Black Friday...Year Round

My mom (and probably countless other folks) have taught me over the years that it's not ok to push and shove.  I thought that was something we got over as we outgrew 5 year-old meltdowns in the grocery store.

But as I was running errands yesterday, it felt like there was a lot of pushing and shoving going on.   I lost count of how many cars almost ran me over, not because they didn't see me,  but because they were convinced that if they moved in on me, that it would be no problem for them to come on in.  I'm glad I drive like a granny, because were that not the case, I'm certain I would have been in a serious accident yesterday.

Even at the stores, it was the same thing.  Angry people with buggies who just weren't going to stop, nevermind that your buggy had the right-of-way. (Yes, there is such a thing...it's just like driving.  You don't make a left turn on top of someone who is going straight.)

And I got cussed out at the gas station for pulling into a pump.  Apparently, someone across the station had their eye on that particular pump and made a beeline toward it just as I was pulling in.

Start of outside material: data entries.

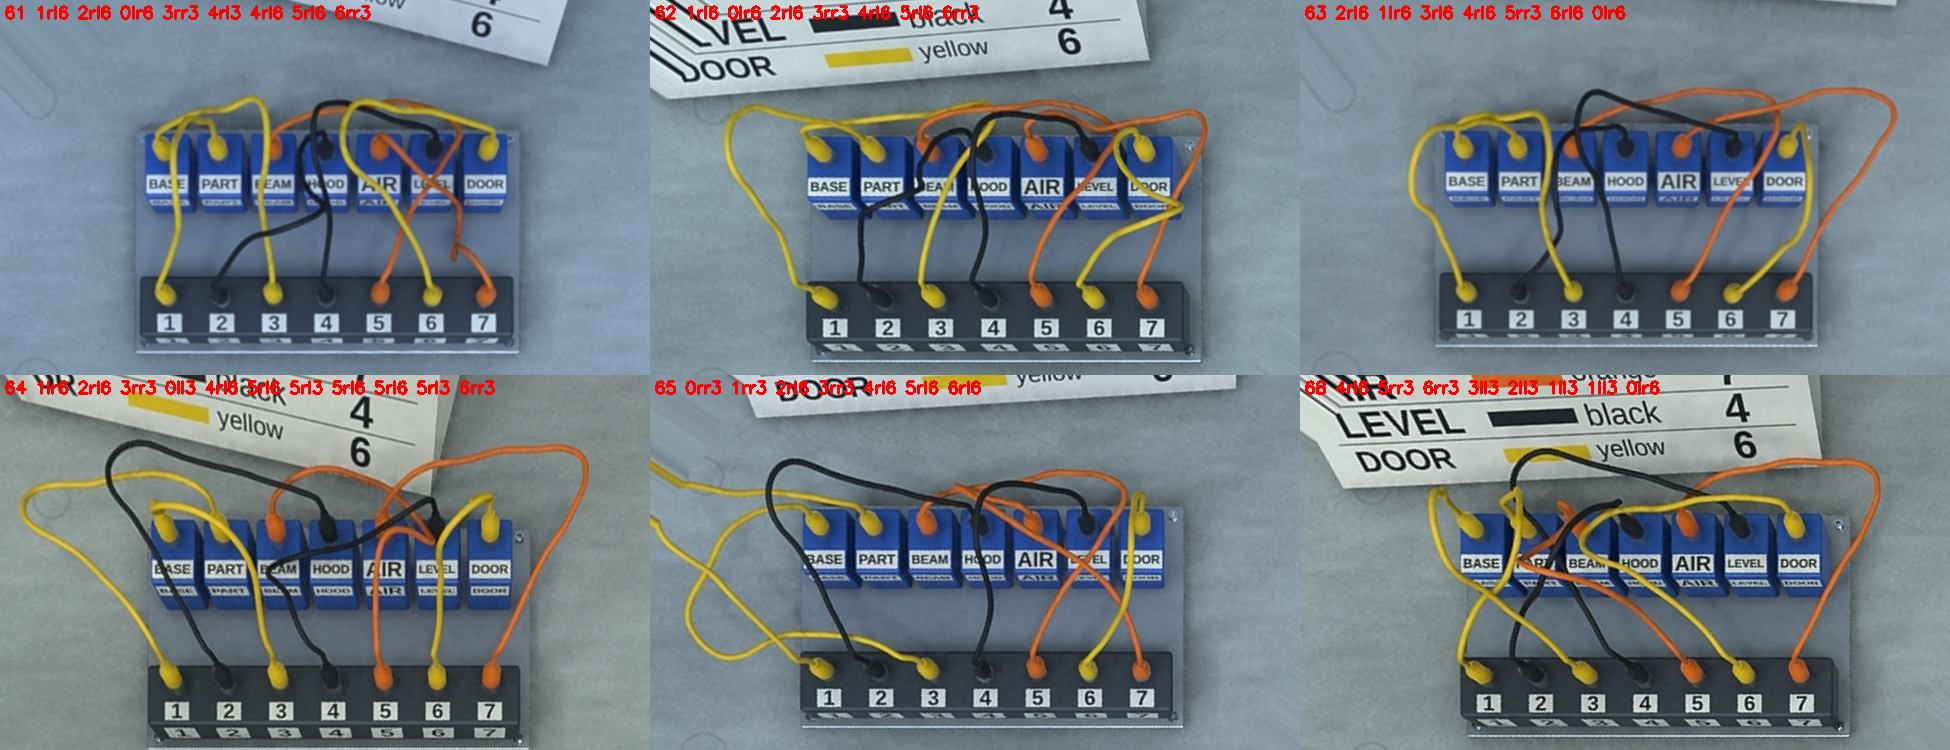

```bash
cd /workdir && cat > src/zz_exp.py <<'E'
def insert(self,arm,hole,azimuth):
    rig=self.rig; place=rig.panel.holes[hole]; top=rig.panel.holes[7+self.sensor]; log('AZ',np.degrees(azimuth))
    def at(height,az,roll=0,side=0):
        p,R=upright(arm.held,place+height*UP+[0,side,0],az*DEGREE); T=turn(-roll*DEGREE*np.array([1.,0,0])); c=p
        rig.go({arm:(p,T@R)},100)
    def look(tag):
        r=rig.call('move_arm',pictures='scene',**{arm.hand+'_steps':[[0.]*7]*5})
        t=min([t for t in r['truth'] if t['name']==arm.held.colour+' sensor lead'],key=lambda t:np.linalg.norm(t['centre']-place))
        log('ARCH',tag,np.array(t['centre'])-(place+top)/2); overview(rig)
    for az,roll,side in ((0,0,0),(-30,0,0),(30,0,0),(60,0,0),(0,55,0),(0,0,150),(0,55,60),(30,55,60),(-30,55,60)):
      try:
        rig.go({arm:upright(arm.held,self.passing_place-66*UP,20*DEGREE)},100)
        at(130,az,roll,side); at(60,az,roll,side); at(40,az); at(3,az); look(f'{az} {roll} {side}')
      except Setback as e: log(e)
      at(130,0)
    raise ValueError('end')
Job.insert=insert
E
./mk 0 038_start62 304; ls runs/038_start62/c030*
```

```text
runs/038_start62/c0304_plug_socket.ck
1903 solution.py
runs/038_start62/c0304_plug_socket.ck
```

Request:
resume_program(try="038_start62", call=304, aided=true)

The lady that helped me at an office supply place treated me like I was dumb as a rock when I asked for a box to mail something.

What's going on, that people are boiling over all the time?  What has happened that people have become convinced that if they don't push and shove, they won't get anywhere in life?  I hate to feel this way, but I've come to expect this on Black Friday.  People want the deals and the parking spaces. Parents will do whatever it takes to get THE toy. I dread it, but at least I know it's coming. I've called it "the angriest day of the year" for many years. But for one day a year, I can handle it.

Black Friday attitudes are taking over.  It's an angry world out there...

Monday, October 24, 2011

Dancing before the Lord

Prayer is a dangerous thing.  Before you know it, you get answers and instructions that you couldn't even imagine praying for.

For two days now, I've gotten an instruction that seems, at least to me, a bit ridiculous.  As I've been laying in bed, praying that God will work through me and open my eyes in the coming day, I've heard "Dance before the Lord."  My mind has been flooded with songs that talk about dancing, including "The Lord of the Dance" and John Michael Talbots "Canticle of the Sun"--which says "Come Dance in the forest, come play in the fields." (You can see it on youtube here: http://www.youtube.com/watch v=OGMIjwf0SVw )

Certainly, King David danced before the Lord-- the ESV says "David danced before the Lord with all his might."  The message renders it as "David danced before the Lord with great abandon." Well, that's lovely.  I've always enjoyed that mental picture and believed that folks shoud dance a jig of joy before the Lord.  Other folks...not me.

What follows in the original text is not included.